Studio album by Motorpsycho
- Released: March 7, 2014
- Recorded: 2012–2013
- Length: 60:40 (CD, download); 68:20 (vinyl);
- Labels: Stickman Records; Rune Grammofon;
- Producer: Bent Sæther

Motorpsycho chronology
| Still Life with Eggplant (2013) | Behind the Sun (2014) | The Motorpnakotic Fragments (2014) |

= Behind the Sun (Motorpsycho album) =

Behind the Sun is an album by Motorpsycho, released on March 7, 2014 via Stickman Records and Rune Grammofon. It was released as a double 12" vinyl record, CD, as well as digital download. Side A of the vinyl version features two instrumental tracks, cut in parallel (the needle will randomly play one of the two songs). Since this side was marketed as featuring an "etching", these instrumentals are considered hidden tracks.
It was the second album recorded with Reine Fiske on second guitar, who joined the band for recordings and touring in 2012. It also saw the return of Ole Henrik "Ohm" Moe, who collaborated frequently with the band in the late 1990s.

Behind the Sun ratings
Review scores
| Source | Rating |
| Louder Sound | Star Half star |

==Track listing==
- CD & digital

- Vinyl
Side A:
1. Instrumental 1 – 3:58
2. Instrumental 2 – 3:42
Side B
1. Cloudwalker (a darker blue)
2. Ghost
3. On a Plate
4. The Promise
Side C
1. Kvæstor (incl. Where Greyhounds Dare)
2. Hell, part 4-6: Traitor/The Tapestry/Swiss Cheese Mountain
Side D
1. Entropy
2. The Magic & The Wonder (A Love Theme)
3. Hell, part 7: Victim of Rock

Note: CD and digital download versions omit the Side A tracks. Authors of the instrumental tracks are not mentioned on the record sleeve.

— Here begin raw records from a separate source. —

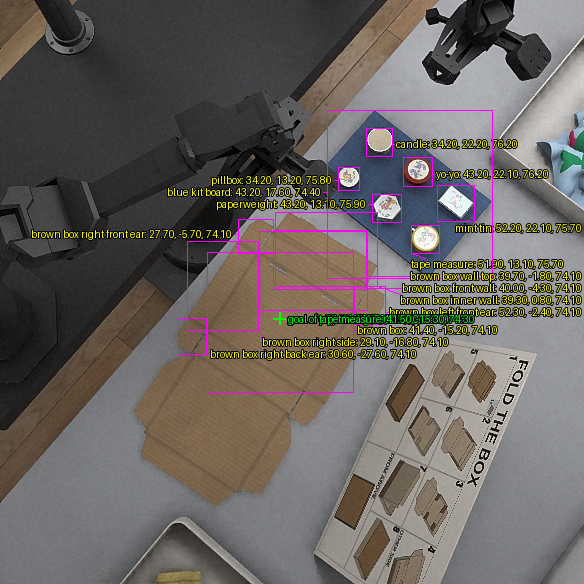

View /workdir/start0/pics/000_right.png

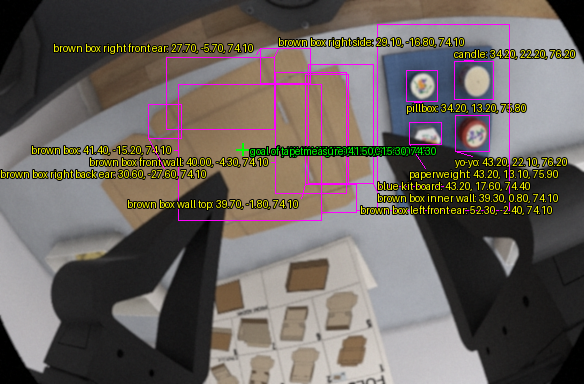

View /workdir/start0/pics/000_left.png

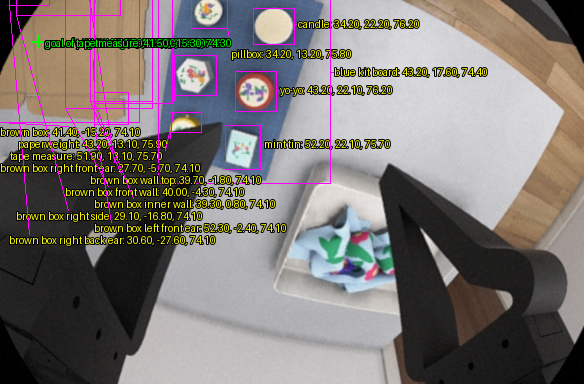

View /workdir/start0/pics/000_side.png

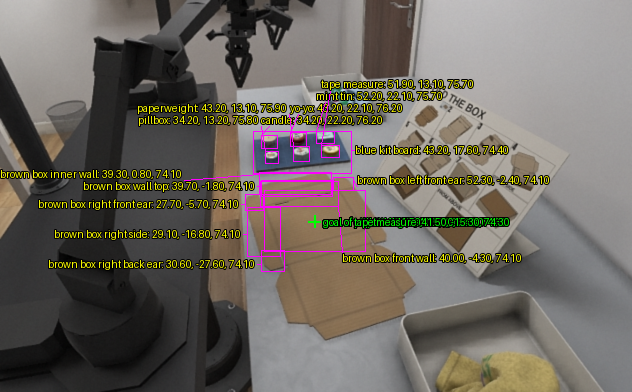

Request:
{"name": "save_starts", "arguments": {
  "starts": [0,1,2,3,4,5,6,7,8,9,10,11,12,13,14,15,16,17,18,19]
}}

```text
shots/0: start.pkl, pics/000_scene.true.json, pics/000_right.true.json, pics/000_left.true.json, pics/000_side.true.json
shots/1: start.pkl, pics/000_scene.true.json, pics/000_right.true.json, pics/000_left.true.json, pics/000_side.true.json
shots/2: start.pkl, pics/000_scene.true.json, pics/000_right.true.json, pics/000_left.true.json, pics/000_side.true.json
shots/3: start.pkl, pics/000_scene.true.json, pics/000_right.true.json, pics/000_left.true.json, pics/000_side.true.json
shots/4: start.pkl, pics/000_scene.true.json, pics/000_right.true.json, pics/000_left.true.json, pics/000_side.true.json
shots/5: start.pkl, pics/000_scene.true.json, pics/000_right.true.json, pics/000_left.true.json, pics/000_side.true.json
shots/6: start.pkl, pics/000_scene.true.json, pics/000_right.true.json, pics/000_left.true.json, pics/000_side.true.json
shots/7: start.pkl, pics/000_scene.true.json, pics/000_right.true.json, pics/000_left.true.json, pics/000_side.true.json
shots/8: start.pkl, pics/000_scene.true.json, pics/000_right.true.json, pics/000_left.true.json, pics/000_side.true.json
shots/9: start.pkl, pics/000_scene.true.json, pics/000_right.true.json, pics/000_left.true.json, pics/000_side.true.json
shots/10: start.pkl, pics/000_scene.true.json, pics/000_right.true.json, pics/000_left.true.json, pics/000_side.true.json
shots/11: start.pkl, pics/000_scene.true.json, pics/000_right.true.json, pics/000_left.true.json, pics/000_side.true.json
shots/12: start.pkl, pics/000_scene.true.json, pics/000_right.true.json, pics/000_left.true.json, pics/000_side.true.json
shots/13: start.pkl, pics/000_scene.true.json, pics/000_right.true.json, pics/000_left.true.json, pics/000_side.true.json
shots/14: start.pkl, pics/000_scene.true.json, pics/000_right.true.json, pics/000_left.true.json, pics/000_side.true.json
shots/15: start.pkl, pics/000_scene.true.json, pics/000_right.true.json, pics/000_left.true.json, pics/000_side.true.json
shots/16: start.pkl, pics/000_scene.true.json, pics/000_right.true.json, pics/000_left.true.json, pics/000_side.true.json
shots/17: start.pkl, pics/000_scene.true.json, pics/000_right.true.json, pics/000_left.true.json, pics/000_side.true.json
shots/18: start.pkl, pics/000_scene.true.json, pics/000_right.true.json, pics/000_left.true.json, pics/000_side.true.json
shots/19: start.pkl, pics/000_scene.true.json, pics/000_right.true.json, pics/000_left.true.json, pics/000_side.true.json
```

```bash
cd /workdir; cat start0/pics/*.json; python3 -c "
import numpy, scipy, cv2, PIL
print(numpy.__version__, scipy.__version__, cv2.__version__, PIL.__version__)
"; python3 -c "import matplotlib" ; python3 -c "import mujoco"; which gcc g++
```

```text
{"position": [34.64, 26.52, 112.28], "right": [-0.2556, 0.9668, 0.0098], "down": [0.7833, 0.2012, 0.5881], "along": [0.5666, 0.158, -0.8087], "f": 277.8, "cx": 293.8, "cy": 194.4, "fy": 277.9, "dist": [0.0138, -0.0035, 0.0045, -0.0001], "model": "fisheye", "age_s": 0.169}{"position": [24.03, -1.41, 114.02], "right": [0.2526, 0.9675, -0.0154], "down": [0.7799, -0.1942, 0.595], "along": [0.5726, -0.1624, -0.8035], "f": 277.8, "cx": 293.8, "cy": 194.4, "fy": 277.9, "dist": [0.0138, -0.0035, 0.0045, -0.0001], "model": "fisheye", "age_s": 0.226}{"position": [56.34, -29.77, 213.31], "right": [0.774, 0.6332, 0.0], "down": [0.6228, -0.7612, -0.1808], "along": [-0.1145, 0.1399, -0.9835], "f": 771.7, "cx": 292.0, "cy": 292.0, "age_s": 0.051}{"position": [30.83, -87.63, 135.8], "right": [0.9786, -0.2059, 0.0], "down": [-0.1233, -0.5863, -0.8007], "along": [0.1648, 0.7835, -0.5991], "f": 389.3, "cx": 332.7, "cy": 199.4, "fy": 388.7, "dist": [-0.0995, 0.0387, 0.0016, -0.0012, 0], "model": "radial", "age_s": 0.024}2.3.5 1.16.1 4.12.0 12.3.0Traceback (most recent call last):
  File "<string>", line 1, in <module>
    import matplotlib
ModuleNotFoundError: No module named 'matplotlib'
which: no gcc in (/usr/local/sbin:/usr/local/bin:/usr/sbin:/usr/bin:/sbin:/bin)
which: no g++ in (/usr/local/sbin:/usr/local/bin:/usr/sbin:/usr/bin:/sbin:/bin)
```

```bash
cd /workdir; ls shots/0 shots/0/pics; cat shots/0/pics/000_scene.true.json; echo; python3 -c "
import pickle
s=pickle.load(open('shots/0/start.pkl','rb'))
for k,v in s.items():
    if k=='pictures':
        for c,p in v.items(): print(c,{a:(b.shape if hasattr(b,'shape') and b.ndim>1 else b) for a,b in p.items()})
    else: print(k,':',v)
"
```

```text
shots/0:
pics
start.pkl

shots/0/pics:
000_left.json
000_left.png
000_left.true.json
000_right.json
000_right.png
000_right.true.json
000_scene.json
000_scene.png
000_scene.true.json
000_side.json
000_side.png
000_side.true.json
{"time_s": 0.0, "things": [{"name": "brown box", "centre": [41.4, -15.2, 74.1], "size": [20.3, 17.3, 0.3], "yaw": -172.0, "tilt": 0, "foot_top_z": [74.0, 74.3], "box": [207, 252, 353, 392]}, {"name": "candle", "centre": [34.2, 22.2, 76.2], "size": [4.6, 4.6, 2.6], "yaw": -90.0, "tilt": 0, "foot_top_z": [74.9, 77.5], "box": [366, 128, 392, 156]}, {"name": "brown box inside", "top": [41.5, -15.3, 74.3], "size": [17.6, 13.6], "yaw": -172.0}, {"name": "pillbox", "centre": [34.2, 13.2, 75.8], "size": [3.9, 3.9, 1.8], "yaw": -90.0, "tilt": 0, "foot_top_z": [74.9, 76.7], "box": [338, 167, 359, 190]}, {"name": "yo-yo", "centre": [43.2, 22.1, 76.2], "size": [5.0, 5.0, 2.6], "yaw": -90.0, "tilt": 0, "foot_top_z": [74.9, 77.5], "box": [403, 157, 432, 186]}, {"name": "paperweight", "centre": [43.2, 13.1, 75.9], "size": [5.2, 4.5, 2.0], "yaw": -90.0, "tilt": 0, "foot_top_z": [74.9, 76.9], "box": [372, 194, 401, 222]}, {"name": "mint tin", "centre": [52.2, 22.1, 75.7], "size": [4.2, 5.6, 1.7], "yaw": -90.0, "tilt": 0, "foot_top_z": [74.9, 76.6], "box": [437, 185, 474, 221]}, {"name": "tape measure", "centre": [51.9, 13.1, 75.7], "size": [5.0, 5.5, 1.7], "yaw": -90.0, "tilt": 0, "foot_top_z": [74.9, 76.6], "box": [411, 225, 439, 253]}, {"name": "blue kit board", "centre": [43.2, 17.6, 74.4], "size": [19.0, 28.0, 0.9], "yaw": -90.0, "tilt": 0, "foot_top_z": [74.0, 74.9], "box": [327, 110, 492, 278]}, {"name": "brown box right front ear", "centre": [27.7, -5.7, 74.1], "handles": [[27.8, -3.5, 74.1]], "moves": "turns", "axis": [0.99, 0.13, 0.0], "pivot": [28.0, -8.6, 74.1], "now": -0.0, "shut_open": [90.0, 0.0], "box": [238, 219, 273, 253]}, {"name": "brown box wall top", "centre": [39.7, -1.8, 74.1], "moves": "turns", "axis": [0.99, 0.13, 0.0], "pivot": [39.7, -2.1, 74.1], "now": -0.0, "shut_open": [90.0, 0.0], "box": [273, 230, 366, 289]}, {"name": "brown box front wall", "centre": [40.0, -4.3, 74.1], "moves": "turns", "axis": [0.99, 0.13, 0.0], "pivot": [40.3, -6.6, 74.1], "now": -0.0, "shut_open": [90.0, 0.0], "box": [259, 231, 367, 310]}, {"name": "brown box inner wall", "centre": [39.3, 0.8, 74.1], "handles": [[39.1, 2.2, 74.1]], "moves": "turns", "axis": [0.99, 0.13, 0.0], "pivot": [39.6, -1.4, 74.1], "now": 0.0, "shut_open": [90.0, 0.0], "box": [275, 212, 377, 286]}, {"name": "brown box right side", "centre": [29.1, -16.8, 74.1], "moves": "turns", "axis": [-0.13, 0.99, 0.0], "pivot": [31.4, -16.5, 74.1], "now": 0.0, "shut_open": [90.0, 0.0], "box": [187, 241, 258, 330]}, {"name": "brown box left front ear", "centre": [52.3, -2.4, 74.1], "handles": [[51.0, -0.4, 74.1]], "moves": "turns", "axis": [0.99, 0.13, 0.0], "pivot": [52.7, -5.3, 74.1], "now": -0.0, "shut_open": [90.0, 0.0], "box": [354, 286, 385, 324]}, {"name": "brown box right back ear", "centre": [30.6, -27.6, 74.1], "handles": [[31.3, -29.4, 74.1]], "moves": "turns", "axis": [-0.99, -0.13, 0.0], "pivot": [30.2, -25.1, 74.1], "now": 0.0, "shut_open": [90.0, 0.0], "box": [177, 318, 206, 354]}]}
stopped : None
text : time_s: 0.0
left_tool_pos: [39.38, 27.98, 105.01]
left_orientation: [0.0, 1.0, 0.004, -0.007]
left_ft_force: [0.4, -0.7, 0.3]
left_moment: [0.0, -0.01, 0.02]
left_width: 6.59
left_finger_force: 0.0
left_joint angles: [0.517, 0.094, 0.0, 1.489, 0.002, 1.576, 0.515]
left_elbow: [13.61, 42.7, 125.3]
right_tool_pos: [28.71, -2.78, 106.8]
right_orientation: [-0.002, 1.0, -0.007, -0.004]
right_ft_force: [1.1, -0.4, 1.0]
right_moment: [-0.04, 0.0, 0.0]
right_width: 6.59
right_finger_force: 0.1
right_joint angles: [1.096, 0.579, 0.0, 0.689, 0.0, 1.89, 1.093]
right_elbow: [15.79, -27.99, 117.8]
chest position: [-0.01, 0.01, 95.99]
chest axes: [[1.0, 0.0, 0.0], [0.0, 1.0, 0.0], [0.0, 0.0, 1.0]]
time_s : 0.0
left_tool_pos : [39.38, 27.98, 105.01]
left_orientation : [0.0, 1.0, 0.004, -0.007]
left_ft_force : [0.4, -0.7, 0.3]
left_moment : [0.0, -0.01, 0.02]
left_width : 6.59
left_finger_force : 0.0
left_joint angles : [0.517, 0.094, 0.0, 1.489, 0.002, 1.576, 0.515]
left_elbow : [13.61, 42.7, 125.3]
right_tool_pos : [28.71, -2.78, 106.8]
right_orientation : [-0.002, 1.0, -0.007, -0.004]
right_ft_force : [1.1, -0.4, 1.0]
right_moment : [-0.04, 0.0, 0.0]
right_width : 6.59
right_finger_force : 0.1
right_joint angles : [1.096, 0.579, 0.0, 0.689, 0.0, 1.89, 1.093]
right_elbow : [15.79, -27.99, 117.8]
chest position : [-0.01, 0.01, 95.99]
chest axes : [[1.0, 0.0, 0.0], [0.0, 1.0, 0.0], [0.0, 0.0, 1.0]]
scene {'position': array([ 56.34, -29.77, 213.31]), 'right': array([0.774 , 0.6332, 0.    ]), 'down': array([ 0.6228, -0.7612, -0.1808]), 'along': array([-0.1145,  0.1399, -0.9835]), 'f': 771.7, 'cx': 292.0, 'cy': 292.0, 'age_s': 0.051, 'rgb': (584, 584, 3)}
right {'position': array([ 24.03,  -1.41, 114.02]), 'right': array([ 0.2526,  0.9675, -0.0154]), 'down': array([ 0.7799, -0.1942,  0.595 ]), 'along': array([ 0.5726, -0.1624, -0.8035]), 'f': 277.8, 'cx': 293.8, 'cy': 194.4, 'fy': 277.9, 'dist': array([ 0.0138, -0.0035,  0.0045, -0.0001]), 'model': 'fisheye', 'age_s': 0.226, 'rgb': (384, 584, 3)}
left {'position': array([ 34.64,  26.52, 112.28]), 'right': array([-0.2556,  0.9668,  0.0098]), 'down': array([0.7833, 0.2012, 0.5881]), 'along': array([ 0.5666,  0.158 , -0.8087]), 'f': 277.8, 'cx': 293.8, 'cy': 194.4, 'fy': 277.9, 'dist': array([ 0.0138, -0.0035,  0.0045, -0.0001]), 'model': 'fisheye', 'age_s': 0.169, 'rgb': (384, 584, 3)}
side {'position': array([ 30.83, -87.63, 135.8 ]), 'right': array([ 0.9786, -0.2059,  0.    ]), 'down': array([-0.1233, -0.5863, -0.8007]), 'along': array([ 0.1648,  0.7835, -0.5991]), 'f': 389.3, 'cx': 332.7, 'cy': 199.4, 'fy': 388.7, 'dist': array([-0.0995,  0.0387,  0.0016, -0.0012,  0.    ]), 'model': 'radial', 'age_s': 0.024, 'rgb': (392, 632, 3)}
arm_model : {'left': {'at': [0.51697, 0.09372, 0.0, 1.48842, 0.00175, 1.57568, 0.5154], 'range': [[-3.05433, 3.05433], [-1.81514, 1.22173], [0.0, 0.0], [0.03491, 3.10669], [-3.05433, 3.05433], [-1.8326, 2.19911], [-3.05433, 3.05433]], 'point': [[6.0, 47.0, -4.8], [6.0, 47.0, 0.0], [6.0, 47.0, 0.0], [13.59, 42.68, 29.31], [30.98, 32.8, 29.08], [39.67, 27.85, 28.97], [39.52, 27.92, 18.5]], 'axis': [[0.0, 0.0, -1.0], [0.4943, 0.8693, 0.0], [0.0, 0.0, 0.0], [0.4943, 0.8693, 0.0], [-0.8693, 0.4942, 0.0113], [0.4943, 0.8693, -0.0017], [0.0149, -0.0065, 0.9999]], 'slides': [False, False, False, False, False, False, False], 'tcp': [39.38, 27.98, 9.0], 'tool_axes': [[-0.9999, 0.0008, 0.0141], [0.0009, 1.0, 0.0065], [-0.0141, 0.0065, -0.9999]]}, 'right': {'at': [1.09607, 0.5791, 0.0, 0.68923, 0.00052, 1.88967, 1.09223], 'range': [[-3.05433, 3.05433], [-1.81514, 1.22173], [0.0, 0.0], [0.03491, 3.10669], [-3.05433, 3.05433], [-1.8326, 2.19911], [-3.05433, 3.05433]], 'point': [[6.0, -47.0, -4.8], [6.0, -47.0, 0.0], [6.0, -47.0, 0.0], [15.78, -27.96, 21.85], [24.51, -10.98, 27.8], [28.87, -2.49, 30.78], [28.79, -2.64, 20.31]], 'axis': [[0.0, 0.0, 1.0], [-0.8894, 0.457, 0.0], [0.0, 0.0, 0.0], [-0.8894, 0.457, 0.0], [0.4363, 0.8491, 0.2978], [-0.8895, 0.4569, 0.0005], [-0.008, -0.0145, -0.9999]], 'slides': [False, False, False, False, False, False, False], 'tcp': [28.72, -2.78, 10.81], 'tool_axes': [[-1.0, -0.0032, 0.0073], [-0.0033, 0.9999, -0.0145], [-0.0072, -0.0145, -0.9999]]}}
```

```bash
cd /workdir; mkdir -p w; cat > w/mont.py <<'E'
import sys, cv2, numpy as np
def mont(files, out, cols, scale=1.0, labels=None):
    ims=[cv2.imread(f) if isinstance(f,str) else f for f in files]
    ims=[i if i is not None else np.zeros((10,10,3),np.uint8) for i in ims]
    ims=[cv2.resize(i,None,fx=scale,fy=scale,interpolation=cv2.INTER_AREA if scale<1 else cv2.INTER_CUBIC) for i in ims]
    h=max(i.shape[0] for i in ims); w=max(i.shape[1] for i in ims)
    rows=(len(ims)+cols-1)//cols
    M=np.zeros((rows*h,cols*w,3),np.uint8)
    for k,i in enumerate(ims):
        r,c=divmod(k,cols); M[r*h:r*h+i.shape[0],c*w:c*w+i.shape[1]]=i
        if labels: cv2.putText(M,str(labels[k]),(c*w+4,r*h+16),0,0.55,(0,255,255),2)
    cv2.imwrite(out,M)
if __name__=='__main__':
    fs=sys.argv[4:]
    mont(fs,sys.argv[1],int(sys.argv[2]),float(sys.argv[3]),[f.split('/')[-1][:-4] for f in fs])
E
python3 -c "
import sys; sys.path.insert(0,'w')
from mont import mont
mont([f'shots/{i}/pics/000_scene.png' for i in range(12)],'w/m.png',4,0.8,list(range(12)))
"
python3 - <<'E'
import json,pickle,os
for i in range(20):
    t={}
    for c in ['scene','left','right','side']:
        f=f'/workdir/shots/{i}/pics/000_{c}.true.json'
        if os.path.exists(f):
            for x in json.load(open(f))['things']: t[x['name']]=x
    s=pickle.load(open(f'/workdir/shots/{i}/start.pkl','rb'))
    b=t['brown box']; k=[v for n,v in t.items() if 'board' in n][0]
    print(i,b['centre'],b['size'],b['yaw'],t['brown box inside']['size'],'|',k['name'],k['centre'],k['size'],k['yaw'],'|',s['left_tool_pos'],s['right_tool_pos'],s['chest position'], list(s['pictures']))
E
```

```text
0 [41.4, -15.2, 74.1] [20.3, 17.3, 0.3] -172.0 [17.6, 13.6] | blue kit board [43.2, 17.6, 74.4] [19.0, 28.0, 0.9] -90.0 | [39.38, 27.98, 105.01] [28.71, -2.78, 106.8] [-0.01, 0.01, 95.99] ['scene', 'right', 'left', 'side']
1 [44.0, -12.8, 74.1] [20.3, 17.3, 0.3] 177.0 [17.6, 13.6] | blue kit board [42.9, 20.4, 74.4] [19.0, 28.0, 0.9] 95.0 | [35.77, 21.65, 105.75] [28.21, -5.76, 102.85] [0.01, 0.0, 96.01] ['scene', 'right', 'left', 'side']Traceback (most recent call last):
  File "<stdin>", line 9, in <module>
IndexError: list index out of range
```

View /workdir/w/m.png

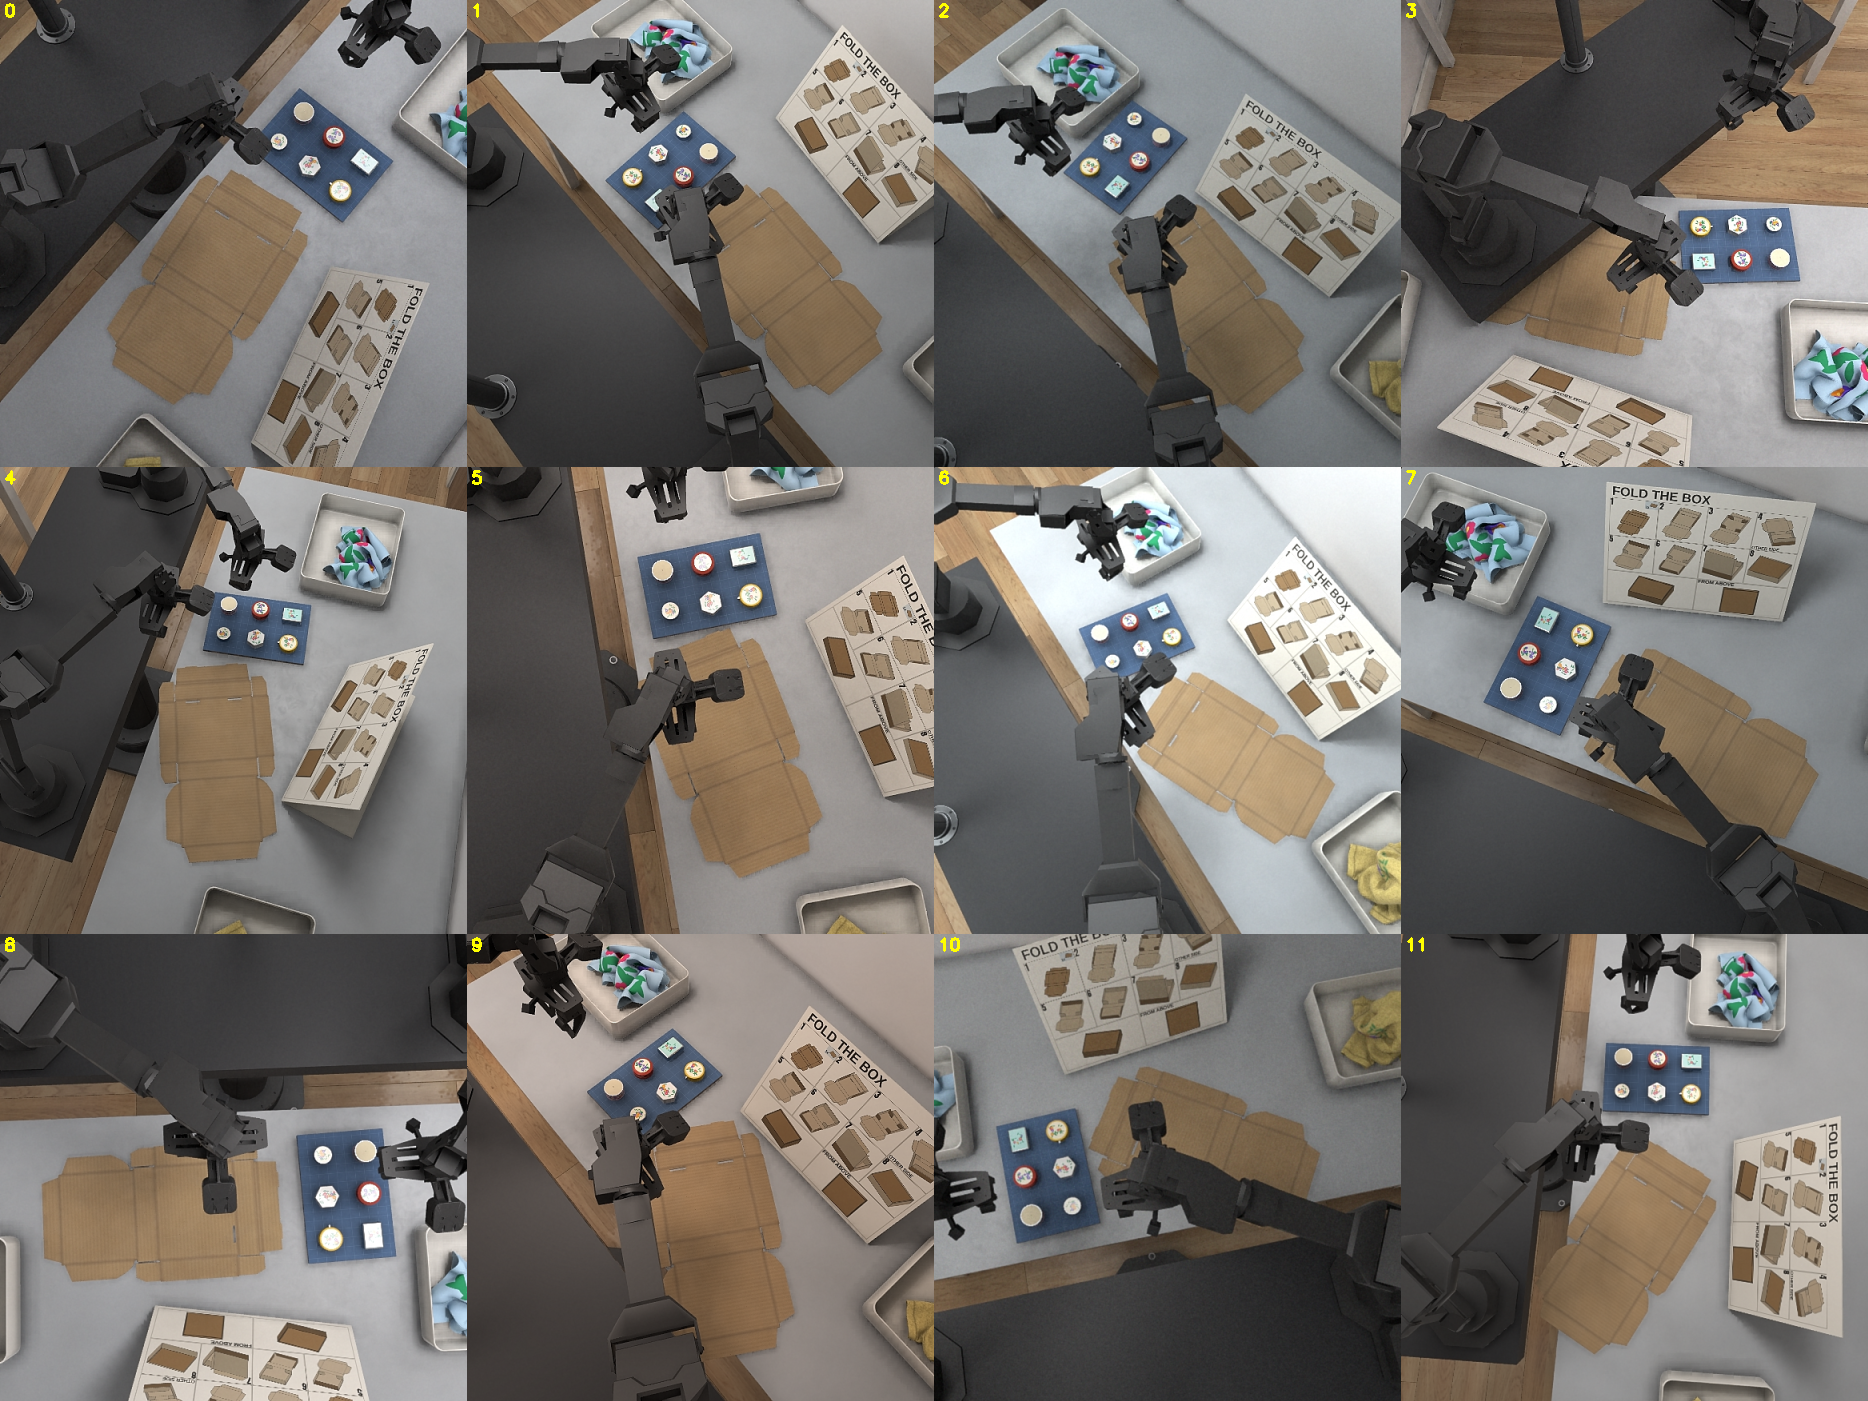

| No. | Title | Writer(s) | Length |
|---|---|---|---|
| 1. | "Cloudwalker (a darker blue)" | Bent Sæther | 6:06 |
| 2. | "Ghost" | Sæther | 6:38 |
| 3. | "On a Plate" | Hans Magnus Ryan, Sæther | 4:09 |
| 4. | "The Promise" | Ryan, Sæther | 4:40 |
| 5. | "Kvæstor (incl. Where Greyhounds Dare)" | Kenneth Kapstad, Ryan, Sæther | 7:09 |
| 6. | "Hell, part 4-6: Traitor / The Tapestry / Swiss Cheese Mountain" | Ryan, Sæther | 12:21 |
| 7. | "Entropy" | Sæther | 7:23 |
| 8. | "The Magic & The Wonder (A Love Theme)" | Sæther | 4:41 |
| 9. | "Hell, part 7: Victim of Rock" | Kapstad, Ryan, Sæther | 7:36 |

==Personnel==
- Bent Sæther – vocals, bass, 12- & 6-string acoustic and electric guitars, Mellotrons, percussion
- Hans Magnus Ryan – vocals, electric and acoustic guitars
- Kenneth Kapstad – drums

with:
- Reine Fiske – electric and acoustic guitars, Mellotron (present on all tracks except "The Promise")
- Thomas Henriksen – piano (on "The Magic & The Wonder")
- Ole Henrik Moe: saw (on "Cloudwalker"), viola (on "Ghost" and "Kvæstor")
- Kari Rønnekleiv: violin (on "Ghost" and "Kvæstor")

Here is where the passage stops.